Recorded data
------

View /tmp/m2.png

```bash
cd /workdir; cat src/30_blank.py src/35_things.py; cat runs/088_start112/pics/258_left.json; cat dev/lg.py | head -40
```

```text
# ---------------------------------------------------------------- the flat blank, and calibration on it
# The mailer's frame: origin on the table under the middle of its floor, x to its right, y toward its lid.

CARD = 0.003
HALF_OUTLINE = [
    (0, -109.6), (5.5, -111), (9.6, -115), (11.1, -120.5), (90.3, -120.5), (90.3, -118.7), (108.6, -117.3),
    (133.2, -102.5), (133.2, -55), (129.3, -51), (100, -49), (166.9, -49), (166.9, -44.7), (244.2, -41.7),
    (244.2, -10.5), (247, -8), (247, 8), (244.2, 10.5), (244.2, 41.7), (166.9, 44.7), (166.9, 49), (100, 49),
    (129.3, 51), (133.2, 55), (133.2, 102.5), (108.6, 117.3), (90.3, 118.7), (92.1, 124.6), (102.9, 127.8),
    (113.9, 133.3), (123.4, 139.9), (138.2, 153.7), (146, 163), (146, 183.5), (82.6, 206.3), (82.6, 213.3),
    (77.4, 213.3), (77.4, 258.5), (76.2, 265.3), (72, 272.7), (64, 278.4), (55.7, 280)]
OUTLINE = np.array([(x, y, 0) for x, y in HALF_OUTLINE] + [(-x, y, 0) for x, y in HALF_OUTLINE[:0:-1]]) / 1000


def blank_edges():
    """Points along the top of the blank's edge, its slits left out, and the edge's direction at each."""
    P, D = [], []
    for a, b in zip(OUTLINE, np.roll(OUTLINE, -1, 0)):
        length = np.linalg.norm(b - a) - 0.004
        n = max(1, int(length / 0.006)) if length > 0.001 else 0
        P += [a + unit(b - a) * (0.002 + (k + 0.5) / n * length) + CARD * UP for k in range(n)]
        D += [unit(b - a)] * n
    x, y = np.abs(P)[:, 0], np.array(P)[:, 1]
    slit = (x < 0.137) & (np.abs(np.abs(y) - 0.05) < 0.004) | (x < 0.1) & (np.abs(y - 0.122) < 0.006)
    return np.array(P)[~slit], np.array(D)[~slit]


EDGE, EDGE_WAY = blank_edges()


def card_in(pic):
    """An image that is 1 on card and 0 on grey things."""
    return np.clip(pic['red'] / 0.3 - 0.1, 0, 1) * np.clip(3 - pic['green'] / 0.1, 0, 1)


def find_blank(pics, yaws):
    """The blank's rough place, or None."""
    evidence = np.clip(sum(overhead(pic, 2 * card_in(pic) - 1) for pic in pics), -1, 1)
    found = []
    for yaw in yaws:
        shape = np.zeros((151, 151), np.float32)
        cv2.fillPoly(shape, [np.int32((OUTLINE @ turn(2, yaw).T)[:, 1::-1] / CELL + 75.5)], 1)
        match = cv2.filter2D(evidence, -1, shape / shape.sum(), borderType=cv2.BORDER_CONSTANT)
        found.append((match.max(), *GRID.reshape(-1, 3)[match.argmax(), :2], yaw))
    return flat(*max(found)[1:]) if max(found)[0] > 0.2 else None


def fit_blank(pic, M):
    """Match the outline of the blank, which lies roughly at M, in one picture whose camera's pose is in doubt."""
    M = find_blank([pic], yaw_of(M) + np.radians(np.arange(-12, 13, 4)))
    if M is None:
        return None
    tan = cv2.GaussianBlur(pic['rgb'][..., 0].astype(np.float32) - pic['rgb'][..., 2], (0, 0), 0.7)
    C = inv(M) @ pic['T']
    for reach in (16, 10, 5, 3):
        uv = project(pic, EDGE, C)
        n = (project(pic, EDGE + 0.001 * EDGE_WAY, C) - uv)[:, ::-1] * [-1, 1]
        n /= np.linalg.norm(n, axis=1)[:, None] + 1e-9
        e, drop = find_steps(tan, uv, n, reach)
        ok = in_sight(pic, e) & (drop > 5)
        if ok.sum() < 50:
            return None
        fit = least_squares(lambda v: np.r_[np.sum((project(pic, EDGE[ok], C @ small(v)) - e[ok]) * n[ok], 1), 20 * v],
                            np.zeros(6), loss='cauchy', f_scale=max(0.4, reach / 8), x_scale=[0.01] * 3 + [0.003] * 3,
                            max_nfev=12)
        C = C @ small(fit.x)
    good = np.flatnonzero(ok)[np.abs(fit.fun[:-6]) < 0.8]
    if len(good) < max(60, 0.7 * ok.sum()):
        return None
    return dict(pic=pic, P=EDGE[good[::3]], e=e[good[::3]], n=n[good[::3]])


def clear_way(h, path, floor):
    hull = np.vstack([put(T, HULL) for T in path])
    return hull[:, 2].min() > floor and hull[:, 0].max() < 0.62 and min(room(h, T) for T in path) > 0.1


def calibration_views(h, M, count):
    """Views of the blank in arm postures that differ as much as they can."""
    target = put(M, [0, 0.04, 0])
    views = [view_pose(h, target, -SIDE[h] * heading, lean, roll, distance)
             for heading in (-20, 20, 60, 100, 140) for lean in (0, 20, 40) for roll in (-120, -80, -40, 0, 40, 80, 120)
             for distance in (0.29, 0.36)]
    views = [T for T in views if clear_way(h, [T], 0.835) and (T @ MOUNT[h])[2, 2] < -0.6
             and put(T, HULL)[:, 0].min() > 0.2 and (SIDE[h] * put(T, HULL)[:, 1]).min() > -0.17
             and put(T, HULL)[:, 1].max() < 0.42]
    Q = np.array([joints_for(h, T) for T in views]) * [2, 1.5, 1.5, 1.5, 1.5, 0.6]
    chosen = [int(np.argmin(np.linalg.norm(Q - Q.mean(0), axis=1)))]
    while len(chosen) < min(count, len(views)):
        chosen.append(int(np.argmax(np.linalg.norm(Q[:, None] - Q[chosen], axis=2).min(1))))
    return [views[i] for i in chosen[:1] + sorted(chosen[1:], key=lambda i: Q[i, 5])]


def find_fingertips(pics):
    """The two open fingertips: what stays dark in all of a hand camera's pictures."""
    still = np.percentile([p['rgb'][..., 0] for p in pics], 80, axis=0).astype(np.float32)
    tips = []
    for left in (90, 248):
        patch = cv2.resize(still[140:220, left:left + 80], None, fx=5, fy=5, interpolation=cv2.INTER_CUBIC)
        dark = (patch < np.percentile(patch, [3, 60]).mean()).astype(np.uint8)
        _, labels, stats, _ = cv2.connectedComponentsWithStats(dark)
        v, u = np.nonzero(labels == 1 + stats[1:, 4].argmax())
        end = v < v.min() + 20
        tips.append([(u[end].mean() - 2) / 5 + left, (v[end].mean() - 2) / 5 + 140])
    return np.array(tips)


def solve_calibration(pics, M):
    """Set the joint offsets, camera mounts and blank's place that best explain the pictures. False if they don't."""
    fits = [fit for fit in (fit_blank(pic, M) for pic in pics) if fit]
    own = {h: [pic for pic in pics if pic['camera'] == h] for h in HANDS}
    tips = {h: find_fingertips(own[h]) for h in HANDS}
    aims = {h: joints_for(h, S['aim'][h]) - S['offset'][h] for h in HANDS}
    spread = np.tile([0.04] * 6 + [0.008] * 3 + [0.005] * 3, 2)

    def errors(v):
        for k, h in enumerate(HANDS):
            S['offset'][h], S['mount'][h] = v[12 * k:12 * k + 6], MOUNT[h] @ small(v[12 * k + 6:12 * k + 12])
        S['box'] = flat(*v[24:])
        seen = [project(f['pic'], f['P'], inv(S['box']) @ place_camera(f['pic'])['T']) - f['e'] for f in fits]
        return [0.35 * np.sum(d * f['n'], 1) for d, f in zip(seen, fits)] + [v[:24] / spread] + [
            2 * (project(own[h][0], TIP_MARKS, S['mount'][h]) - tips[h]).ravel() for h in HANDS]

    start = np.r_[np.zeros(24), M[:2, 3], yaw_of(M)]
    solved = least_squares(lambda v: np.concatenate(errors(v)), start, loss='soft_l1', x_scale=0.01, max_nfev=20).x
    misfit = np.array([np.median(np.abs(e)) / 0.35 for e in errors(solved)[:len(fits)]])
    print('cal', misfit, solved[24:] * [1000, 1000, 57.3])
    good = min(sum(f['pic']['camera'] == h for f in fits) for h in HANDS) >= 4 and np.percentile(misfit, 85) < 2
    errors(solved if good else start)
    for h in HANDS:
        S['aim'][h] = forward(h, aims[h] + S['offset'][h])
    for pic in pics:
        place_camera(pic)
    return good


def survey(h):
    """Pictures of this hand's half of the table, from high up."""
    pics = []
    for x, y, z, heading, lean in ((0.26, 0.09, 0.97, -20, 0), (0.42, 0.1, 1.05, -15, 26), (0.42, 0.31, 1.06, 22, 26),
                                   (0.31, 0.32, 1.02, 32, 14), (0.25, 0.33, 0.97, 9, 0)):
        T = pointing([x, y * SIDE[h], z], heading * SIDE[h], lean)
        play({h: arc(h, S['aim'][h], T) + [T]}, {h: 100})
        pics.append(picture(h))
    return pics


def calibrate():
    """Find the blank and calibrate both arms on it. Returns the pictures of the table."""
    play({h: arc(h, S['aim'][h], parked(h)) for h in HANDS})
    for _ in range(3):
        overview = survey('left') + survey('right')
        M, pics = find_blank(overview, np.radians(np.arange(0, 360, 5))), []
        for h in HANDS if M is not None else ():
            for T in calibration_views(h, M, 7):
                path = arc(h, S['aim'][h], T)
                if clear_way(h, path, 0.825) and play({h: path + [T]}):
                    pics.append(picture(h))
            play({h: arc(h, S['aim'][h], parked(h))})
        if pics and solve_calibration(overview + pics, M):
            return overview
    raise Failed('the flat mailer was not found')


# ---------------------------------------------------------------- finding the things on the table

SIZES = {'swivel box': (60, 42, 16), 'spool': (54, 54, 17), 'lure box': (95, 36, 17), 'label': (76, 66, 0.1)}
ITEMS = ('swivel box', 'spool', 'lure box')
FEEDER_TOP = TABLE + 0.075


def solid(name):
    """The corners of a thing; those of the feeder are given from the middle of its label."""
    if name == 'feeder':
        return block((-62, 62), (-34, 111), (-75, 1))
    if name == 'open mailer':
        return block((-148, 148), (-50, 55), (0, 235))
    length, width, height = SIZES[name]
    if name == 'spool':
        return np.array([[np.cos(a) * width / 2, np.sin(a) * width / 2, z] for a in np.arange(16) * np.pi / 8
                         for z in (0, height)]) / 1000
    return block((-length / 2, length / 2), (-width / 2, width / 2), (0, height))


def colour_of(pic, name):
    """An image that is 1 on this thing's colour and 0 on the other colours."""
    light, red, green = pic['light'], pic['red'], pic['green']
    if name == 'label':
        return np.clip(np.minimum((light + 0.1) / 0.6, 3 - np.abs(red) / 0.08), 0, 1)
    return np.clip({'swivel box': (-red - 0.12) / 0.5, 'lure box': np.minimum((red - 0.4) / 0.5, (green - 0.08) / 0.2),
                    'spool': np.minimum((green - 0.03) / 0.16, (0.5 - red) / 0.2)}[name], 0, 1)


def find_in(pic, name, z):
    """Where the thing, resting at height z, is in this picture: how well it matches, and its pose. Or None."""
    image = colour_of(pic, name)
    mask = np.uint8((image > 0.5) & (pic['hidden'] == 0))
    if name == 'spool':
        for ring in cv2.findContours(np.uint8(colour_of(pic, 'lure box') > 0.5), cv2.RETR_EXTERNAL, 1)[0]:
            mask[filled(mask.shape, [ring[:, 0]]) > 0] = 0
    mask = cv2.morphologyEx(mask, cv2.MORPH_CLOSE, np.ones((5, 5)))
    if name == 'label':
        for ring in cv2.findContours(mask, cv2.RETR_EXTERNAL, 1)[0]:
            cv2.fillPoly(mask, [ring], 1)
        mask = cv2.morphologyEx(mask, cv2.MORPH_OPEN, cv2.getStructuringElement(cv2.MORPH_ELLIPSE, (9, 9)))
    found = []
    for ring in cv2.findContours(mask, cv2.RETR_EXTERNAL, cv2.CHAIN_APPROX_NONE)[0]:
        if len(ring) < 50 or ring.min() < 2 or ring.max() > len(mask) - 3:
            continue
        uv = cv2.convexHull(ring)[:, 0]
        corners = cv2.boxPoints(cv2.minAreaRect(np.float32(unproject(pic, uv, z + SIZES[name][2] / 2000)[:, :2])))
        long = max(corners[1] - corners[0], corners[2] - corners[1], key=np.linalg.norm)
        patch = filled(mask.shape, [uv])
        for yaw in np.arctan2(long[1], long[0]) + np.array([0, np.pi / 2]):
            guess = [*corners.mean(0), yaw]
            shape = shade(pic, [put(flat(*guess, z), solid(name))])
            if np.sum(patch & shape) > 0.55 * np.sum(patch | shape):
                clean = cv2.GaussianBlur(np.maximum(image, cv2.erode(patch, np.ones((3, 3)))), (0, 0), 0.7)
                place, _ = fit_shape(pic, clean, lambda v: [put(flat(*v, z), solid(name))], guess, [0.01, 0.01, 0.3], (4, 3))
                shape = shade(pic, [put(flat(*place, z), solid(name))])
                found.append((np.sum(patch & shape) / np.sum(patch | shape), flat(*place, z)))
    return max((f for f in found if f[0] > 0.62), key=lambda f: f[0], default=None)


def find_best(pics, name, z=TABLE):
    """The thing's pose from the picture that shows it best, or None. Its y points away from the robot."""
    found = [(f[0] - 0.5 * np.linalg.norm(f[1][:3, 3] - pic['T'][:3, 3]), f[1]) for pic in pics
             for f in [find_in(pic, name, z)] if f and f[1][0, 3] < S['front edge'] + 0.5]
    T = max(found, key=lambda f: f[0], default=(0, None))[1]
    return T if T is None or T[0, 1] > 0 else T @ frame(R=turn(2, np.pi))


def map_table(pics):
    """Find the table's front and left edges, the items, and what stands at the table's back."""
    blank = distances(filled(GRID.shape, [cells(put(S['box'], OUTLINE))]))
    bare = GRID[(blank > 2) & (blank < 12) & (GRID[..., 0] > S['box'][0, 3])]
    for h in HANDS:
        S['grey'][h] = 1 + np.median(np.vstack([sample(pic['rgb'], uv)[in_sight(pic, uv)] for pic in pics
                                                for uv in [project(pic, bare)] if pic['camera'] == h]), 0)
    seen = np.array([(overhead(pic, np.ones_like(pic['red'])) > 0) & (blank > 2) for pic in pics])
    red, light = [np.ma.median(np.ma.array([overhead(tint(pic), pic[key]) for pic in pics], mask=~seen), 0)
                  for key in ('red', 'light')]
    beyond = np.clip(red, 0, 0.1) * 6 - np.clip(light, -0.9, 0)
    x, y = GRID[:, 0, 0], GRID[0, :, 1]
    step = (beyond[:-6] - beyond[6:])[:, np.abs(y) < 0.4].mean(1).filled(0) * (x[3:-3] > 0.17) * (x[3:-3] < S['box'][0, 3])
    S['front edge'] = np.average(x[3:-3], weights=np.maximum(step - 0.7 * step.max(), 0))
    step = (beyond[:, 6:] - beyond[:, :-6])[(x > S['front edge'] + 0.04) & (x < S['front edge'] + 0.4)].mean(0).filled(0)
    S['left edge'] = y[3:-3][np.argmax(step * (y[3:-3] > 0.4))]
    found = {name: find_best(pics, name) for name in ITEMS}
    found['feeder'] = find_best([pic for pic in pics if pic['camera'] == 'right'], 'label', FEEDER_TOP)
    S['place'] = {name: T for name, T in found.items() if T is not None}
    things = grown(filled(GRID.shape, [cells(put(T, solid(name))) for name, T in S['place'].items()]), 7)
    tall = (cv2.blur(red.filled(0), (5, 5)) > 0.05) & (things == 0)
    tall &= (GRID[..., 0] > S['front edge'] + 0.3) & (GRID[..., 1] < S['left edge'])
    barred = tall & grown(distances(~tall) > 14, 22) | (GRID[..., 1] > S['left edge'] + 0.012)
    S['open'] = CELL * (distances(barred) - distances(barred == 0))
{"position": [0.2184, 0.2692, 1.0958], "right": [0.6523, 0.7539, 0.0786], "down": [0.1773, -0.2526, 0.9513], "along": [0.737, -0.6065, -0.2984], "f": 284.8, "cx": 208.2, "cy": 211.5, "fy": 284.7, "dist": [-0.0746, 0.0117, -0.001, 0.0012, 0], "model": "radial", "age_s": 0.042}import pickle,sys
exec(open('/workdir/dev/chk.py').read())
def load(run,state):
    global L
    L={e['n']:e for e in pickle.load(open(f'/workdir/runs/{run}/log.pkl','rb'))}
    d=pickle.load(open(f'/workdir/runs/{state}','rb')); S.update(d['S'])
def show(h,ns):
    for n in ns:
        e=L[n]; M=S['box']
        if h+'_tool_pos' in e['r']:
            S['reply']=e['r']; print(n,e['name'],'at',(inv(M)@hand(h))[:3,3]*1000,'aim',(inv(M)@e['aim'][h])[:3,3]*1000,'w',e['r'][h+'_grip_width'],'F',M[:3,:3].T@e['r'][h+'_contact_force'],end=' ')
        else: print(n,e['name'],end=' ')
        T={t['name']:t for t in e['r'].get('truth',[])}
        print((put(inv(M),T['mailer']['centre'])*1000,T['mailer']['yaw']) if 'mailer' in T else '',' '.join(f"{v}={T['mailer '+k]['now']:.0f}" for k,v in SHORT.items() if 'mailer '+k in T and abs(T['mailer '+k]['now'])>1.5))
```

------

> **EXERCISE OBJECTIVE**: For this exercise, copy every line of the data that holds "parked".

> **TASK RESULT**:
    play({h: arc(h, S['aim'][h], parked(h)) for h in HANDS})
            play({h: arc(h, S['aim'][h], parked(h))})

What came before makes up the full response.